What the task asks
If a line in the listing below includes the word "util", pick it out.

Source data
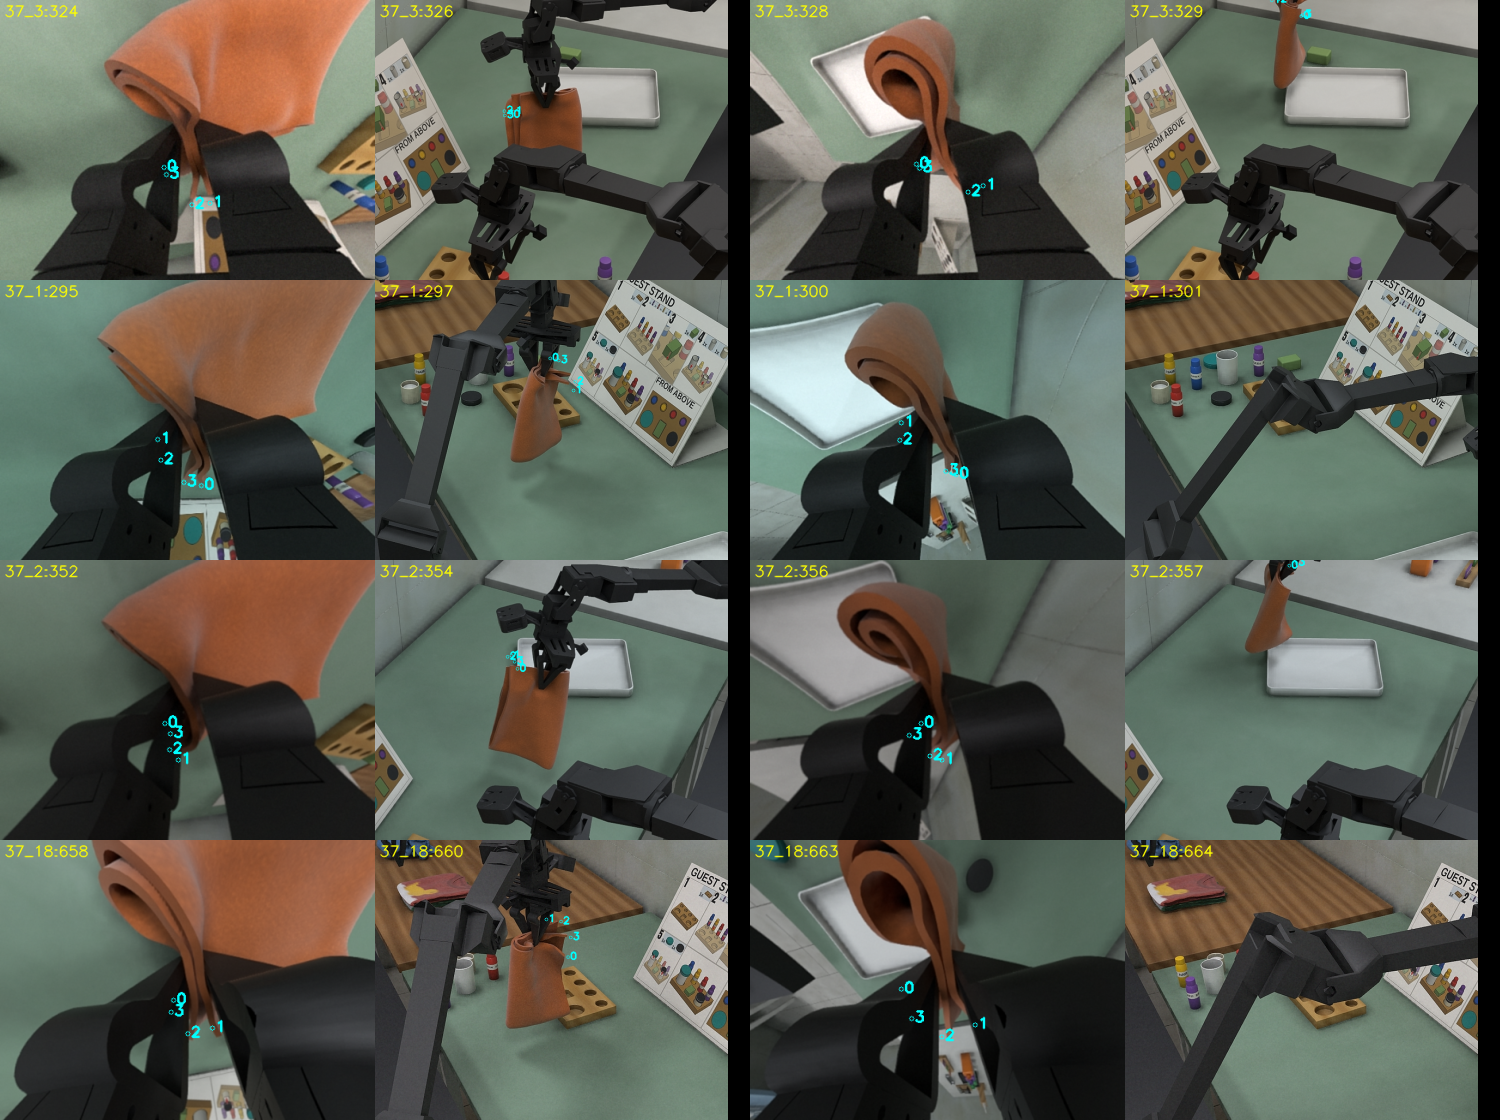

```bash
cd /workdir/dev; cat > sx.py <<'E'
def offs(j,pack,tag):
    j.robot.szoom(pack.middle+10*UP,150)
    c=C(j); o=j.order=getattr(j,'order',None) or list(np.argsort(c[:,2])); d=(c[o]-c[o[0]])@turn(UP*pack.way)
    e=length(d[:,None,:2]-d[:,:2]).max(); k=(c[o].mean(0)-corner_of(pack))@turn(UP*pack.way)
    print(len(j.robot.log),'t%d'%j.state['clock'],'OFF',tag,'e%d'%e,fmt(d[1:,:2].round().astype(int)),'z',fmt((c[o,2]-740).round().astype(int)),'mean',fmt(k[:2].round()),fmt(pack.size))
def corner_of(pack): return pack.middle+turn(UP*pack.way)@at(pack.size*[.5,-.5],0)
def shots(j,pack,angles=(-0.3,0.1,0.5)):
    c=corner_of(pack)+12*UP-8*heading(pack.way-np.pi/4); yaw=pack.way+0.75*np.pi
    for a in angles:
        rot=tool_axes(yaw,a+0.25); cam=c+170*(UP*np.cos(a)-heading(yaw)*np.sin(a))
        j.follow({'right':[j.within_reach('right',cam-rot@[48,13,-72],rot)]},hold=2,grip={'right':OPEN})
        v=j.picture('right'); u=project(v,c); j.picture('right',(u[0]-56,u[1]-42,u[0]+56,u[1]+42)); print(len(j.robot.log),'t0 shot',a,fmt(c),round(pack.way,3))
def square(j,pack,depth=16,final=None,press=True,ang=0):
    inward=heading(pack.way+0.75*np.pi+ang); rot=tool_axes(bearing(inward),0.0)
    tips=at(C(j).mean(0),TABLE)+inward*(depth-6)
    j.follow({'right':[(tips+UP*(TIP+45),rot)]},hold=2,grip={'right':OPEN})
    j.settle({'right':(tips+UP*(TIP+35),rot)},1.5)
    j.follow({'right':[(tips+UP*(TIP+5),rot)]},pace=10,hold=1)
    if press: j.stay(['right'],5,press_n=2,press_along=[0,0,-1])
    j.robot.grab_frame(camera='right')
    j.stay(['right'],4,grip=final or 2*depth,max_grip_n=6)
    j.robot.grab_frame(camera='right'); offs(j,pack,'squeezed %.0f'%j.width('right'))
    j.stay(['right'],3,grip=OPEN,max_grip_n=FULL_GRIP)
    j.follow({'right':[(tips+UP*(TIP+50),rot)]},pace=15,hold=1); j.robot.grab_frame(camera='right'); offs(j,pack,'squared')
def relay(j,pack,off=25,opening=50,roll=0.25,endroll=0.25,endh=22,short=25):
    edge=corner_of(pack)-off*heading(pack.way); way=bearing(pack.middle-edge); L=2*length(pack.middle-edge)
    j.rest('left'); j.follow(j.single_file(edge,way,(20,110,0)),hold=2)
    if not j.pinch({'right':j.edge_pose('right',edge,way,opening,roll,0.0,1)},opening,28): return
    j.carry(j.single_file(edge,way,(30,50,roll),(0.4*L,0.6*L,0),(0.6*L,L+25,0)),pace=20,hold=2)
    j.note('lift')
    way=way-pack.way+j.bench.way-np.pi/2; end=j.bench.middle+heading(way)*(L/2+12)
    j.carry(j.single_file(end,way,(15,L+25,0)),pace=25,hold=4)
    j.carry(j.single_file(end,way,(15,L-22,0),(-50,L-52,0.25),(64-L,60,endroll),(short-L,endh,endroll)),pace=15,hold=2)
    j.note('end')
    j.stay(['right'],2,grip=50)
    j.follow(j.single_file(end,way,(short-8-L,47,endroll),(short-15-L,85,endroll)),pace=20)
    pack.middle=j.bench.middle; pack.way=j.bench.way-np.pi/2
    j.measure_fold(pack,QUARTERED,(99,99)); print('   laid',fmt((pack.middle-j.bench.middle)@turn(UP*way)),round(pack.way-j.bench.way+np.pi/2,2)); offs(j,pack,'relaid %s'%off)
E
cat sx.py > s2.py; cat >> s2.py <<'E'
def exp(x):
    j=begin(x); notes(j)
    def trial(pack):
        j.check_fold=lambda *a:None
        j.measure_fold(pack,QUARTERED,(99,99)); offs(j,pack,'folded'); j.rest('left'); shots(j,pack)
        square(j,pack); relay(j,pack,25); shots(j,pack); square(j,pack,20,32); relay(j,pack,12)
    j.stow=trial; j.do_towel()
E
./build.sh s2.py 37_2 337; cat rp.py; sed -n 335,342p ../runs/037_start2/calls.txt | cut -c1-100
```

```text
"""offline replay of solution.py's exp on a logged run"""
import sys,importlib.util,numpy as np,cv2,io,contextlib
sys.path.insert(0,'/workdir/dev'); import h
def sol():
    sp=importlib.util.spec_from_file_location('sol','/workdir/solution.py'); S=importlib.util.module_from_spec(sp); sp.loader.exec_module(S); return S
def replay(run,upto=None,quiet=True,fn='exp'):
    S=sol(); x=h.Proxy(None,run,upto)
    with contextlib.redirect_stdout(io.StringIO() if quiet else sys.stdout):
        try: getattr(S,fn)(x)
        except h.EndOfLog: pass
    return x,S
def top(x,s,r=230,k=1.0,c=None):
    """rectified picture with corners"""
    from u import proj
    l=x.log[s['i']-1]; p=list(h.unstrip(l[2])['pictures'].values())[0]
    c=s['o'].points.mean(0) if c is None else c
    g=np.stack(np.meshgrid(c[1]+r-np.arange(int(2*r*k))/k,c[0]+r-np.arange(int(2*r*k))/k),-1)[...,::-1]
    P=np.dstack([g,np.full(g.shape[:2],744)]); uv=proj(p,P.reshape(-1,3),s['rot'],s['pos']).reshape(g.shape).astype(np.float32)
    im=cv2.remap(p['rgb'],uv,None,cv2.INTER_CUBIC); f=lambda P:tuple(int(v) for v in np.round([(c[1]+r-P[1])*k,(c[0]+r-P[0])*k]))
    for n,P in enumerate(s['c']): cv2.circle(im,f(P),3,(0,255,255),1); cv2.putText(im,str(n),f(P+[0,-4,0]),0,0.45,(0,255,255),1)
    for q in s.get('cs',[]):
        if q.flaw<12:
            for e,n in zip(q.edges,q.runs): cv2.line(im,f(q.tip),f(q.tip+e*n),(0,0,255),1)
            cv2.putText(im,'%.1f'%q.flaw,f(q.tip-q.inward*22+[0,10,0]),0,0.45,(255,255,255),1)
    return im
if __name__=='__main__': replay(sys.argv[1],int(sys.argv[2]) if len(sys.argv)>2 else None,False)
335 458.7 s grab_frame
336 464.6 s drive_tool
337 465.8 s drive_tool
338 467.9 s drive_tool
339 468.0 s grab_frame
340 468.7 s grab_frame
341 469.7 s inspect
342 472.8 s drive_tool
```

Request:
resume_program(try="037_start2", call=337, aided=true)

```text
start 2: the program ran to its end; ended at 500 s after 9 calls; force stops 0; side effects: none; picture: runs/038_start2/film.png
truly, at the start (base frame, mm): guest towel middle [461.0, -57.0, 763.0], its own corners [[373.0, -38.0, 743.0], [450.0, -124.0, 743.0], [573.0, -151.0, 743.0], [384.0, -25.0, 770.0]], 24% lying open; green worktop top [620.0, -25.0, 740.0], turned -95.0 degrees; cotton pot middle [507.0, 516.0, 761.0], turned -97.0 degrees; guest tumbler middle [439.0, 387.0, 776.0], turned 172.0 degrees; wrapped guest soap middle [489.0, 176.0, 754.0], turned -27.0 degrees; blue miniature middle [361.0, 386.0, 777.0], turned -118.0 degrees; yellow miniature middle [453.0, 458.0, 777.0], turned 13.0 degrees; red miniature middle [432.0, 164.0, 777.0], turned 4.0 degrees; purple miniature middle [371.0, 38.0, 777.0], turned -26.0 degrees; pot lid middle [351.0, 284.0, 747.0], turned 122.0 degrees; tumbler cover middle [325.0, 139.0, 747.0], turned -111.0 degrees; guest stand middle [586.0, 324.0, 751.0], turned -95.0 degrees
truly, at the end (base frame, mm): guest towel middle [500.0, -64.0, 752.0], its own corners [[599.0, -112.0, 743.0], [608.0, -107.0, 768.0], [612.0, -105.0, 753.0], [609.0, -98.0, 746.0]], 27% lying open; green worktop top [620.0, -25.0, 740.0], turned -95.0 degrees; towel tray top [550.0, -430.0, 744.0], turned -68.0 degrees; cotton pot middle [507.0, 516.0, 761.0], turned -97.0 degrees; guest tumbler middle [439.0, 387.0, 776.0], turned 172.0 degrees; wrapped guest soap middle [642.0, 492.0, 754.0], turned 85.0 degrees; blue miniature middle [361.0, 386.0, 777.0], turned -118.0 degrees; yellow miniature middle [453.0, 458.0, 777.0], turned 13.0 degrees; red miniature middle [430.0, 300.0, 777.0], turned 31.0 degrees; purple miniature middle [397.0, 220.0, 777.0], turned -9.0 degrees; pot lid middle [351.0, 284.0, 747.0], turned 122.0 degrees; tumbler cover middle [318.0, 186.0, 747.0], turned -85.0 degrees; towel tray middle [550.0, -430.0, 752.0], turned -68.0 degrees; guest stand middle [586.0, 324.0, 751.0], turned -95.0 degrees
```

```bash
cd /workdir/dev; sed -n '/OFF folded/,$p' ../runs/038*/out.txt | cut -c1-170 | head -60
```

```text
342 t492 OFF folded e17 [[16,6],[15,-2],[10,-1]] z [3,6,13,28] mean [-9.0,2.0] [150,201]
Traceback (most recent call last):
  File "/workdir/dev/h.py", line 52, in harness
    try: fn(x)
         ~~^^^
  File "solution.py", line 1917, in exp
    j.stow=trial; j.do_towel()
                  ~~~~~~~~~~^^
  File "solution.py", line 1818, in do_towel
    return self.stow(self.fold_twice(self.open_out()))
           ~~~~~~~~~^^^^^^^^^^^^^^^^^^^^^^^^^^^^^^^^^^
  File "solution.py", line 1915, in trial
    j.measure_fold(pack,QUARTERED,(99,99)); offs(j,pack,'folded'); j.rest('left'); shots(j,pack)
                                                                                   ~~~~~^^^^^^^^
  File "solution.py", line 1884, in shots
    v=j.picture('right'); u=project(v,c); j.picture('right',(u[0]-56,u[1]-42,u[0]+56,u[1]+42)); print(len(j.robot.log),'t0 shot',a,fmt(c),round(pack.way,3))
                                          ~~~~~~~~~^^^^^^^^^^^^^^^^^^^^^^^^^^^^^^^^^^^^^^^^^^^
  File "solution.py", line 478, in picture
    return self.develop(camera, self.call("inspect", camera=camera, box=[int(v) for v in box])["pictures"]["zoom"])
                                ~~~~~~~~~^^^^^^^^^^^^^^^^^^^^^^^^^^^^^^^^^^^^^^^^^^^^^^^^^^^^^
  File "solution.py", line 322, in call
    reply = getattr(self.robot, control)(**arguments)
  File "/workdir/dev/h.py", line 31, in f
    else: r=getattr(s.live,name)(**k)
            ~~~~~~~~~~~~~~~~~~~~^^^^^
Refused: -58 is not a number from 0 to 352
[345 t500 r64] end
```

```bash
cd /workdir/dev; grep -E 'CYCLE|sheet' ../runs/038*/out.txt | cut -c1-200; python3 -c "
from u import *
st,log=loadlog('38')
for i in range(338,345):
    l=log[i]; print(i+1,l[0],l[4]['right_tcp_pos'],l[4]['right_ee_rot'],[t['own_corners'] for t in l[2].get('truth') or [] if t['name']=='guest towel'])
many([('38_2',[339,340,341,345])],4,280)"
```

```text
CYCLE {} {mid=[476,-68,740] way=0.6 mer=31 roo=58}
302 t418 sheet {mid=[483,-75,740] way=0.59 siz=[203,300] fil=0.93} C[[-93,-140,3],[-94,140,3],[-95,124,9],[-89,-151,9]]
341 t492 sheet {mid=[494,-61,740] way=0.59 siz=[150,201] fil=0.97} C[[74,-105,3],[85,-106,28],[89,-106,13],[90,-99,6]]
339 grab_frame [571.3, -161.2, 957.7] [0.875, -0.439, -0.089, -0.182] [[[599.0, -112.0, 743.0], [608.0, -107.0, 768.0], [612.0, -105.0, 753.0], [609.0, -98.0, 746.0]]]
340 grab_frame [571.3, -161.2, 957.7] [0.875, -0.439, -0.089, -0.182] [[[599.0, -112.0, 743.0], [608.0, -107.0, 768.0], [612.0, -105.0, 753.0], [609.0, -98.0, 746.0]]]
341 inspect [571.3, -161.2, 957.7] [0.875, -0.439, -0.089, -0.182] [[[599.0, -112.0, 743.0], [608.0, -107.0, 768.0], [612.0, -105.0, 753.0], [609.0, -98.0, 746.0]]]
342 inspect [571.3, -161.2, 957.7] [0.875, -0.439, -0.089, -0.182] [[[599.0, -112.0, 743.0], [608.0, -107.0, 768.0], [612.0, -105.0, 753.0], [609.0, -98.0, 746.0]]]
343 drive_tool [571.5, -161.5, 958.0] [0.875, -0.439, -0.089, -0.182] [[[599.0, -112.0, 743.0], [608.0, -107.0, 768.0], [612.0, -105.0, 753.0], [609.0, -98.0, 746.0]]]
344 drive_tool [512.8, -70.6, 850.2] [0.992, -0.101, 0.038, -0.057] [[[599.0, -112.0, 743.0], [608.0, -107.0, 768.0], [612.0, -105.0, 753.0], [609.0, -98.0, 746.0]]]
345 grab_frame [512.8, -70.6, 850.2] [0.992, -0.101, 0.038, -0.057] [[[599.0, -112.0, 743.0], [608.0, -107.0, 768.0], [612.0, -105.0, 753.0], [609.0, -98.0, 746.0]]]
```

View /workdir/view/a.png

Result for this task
import sys,importlib.util,numpy as np,cv2,io,contextlib
    sp=importlib.util.spec_from_file_location('sol','/workdir/solution.py'); S=importlib.util.module_from_spec(sp); sp.loader.exec_module(S); return S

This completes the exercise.